A few days and a few anti-biotics later, the moral of the story is clear: Stop Chewing Your Nails People, Your Mama Was Right!!!!!
Saturday, February 16, 2008
Thursday, February 07, 2008
Here We Go Again
Well it is moving time once again. Robin and I just found a great new apartment on the north side of town and are getting ready to make the big move on March 1. For me, the first step of moving involves sorting through all of the stuff that I've accumulated in order to pair down and organize. Yesterday was day one of "Operation Nostalgia" and I came across some lost gems.
"The Three Bad Girls." During the summer of 1997, I had a job as a cook in the nursing home where my mother works in Croton NY. In August I moved to Guatemala where I felt more than a little homesick and where I eagerly awaited letters from back home. This photograph is of three of my co-workers from the nursing home, a real gem of a photograph (taken my Mama Git).
This photograph was made in the Spring of 2001 and is from my very first nude photo shoot. I was working as a bartender in NY prior to relocating to Chicago and was one day approached by a waitress who asked me if I would take some nude photographs of her. I was excited for all of the obvious reasons but also because I had always loved the old nude photographs of Andre Kertesz. As excited as I was, I was also very nervous.
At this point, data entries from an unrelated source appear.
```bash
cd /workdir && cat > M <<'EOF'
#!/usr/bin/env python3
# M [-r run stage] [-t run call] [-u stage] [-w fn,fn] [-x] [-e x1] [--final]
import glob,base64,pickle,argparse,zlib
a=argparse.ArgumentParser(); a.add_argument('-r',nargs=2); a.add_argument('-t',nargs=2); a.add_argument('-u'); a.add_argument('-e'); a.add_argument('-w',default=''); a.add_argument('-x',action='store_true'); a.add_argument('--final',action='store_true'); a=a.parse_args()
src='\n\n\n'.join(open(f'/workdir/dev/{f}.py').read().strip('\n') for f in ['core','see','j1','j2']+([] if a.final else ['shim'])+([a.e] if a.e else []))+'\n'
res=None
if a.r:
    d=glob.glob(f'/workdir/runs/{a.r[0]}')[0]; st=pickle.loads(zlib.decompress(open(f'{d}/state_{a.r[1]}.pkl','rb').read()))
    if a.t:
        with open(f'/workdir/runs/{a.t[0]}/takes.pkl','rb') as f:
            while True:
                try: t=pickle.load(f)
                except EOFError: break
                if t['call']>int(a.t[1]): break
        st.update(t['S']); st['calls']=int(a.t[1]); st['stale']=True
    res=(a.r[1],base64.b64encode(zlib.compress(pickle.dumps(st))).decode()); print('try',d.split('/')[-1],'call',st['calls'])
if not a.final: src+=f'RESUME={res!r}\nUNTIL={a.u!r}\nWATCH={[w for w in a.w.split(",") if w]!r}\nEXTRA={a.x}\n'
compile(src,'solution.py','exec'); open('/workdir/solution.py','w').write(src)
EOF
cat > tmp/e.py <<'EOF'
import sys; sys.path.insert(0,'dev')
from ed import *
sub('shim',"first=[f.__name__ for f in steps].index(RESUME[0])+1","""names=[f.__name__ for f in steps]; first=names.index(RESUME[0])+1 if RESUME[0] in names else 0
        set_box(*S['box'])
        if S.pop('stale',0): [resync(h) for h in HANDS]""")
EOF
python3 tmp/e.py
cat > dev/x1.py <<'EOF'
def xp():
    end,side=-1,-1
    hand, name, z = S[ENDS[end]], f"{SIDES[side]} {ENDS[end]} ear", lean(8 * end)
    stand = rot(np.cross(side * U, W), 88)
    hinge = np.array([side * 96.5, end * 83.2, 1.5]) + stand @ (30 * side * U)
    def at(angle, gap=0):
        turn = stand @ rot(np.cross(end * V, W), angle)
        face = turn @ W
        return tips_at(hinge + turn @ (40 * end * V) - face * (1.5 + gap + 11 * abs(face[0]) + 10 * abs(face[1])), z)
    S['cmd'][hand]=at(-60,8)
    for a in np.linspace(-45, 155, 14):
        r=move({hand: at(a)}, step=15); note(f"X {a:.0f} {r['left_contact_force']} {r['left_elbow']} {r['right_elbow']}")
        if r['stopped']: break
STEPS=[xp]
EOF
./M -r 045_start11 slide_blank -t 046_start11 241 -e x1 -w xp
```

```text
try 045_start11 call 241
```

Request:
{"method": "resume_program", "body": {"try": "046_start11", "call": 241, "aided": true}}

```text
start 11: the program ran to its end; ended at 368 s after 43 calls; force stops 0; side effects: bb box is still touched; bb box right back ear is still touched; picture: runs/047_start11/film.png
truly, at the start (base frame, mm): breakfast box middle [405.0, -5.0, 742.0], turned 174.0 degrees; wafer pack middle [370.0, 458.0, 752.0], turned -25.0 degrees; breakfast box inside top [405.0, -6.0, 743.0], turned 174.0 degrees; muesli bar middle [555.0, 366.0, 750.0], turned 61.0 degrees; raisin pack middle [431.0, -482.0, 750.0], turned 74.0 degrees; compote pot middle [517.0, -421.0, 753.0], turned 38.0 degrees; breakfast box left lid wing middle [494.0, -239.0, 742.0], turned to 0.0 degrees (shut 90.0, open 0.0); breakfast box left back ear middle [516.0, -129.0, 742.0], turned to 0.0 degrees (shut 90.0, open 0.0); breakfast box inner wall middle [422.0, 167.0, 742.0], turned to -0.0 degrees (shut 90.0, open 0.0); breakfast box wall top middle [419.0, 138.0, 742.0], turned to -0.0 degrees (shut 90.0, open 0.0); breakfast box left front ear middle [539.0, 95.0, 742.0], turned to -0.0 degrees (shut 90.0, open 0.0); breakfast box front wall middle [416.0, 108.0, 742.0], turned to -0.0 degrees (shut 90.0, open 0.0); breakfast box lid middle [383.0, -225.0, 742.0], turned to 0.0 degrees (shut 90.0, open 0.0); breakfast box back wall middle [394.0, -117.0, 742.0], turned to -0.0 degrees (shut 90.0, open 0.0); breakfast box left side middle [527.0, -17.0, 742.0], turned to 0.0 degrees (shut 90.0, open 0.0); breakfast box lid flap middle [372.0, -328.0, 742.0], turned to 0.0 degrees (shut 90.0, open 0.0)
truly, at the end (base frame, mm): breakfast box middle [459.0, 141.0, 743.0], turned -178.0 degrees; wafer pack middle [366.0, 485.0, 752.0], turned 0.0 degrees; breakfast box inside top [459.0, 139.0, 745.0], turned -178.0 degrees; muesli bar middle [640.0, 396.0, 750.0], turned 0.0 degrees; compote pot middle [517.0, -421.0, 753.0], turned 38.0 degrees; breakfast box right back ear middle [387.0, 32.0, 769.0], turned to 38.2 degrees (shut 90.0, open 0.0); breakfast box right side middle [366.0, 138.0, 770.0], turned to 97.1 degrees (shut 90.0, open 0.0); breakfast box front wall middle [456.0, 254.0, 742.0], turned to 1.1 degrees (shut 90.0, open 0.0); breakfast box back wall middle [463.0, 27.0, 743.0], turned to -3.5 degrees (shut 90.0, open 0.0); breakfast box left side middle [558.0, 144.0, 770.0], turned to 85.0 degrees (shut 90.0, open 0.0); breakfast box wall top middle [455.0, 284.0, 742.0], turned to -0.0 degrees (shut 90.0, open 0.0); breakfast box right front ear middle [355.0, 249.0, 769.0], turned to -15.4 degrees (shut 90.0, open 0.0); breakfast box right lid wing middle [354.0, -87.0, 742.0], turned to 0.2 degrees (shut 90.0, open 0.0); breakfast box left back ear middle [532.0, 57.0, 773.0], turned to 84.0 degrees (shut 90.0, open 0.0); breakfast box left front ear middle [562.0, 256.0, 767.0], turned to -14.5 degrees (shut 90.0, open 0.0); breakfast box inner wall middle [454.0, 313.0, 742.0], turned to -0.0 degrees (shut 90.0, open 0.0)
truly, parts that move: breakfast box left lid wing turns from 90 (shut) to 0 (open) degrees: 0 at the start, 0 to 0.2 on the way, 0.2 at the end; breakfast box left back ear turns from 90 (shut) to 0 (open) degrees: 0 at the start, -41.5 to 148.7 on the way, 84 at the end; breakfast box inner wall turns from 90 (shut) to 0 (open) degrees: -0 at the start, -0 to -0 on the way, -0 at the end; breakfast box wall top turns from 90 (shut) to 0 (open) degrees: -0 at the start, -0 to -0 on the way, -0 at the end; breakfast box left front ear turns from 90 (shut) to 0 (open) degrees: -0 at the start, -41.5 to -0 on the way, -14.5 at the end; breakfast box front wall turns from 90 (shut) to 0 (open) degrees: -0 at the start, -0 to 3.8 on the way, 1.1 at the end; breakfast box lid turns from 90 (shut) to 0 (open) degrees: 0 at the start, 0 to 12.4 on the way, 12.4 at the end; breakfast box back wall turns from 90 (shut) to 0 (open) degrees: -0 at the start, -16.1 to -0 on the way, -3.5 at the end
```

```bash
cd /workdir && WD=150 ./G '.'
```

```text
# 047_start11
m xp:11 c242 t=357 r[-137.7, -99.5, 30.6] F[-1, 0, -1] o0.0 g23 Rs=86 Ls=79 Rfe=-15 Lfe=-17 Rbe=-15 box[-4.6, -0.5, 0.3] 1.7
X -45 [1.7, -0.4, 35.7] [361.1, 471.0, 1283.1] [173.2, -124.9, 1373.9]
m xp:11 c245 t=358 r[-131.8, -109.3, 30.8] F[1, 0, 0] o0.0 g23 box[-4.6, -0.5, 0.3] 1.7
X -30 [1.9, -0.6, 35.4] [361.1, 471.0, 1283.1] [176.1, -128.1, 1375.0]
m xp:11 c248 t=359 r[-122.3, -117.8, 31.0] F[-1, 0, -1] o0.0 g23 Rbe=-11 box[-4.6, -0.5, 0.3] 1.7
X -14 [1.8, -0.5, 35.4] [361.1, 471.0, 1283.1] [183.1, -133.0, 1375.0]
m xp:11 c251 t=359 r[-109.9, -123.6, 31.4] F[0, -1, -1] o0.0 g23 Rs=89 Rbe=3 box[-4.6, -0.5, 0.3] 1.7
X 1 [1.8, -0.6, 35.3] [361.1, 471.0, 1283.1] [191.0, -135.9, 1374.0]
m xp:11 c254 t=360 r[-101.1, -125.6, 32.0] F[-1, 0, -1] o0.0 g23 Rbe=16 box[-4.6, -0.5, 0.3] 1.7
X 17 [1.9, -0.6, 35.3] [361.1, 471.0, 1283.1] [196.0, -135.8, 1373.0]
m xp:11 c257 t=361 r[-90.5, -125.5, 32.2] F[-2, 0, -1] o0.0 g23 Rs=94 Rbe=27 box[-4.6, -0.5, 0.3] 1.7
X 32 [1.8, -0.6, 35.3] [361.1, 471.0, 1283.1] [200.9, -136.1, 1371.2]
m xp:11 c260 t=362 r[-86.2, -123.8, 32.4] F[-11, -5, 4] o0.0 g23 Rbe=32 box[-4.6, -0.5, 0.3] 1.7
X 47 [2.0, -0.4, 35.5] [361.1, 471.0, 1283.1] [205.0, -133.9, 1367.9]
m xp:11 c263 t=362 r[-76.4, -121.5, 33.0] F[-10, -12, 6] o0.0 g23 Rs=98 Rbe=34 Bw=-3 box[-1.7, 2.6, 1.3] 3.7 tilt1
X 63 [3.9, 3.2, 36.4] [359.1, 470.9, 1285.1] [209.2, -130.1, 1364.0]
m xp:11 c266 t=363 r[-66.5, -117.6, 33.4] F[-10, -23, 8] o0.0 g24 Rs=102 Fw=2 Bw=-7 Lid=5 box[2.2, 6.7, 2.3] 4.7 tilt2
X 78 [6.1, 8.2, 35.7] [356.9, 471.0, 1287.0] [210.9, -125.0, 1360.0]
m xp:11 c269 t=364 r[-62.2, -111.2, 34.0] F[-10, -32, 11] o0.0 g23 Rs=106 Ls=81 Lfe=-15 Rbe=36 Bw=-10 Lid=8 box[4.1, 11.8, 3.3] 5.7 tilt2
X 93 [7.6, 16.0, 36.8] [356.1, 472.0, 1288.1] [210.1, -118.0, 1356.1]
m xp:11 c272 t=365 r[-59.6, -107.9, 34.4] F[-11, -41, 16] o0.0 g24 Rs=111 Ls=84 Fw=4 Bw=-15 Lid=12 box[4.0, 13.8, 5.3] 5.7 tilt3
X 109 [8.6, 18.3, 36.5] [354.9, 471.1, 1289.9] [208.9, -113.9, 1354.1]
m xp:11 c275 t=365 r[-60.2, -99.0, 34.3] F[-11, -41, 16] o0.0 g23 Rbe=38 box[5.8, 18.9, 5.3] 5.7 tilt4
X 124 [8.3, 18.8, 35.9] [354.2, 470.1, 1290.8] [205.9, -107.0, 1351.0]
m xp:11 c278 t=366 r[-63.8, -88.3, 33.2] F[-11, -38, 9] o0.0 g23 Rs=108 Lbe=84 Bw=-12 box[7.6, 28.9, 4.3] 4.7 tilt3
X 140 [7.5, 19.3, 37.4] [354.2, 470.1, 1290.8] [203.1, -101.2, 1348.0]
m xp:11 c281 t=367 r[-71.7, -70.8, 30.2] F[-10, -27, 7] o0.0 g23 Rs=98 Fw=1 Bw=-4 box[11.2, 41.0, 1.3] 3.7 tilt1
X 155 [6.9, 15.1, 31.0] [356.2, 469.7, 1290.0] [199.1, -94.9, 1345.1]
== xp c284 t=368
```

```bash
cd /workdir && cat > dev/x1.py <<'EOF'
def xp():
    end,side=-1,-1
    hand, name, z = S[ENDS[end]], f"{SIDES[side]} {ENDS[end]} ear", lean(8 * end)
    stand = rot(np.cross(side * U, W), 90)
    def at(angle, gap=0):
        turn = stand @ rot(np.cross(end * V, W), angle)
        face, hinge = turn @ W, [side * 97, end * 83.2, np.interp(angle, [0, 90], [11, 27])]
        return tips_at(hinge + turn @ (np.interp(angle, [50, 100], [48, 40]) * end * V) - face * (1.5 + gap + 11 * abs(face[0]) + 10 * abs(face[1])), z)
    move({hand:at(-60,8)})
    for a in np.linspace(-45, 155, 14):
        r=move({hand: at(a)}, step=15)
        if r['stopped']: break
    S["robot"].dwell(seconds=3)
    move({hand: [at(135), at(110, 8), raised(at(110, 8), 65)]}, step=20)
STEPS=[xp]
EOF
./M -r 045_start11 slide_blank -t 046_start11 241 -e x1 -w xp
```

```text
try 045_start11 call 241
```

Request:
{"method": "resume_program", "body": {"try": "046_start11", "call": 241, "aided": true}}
So on one of my days off she came to my parents house, took off her clothes and asked me what she should do. Feeling that I should be "pure" to my art, I set about shooting a few roles of the most conservative nude photographs you've ever seen. The whole thing was incredibly awkward, she wanted Playboy Centerfolds and I gave her images straight out of the urine stained apartments of a Dostoevsky novel. Oh young Git, so much to learn . . .
This photograph is from 2003 during a road trip with my friend Matt. I was helping him with a film that he was making as well as playing the role of a balding alien. This haircut was truly disgusting although it did get props in a Minneapolis dive bar where a punk rock girl came up to me and told me how much she loved my "Drunk Uncle."
This is a photograph that one of my parents took at their home in NY. It's the view of the back porch under a heavy blanket of snow. I love this shot.
So boys and girls, believe it or not there once existed a currency in Europe before the Euro!!! This is a two Franc piece from my first trip to Europe. As an undergrad, my studies had been devoted almost exclusively to the writings of Albert Camus. Camus has always been a real hero to me and I nearly wet my pants when I found myself in Paris walking the same streets that he had once traversed on a bicycle dressed in a nun outfit during the occupation.
Here we have a shot of Young Git reclining on his Grandmother's couch in Yonkers NY (circa 1986). I used to think this pink polo shirt was "The Bomb" (eat your heart out Kanye West!)
And finally, here we have photograph by the young Brian Ulrich from back when he was a mere student in grad school. I'm not sure if he ever did anything with this photograph but I've always had a real soft spot for it (this is from around the time that he was first beginning his Copia project).
And so, I'm off to pack some more. I'm sure there will be plenty more artifacts in the weeks to come.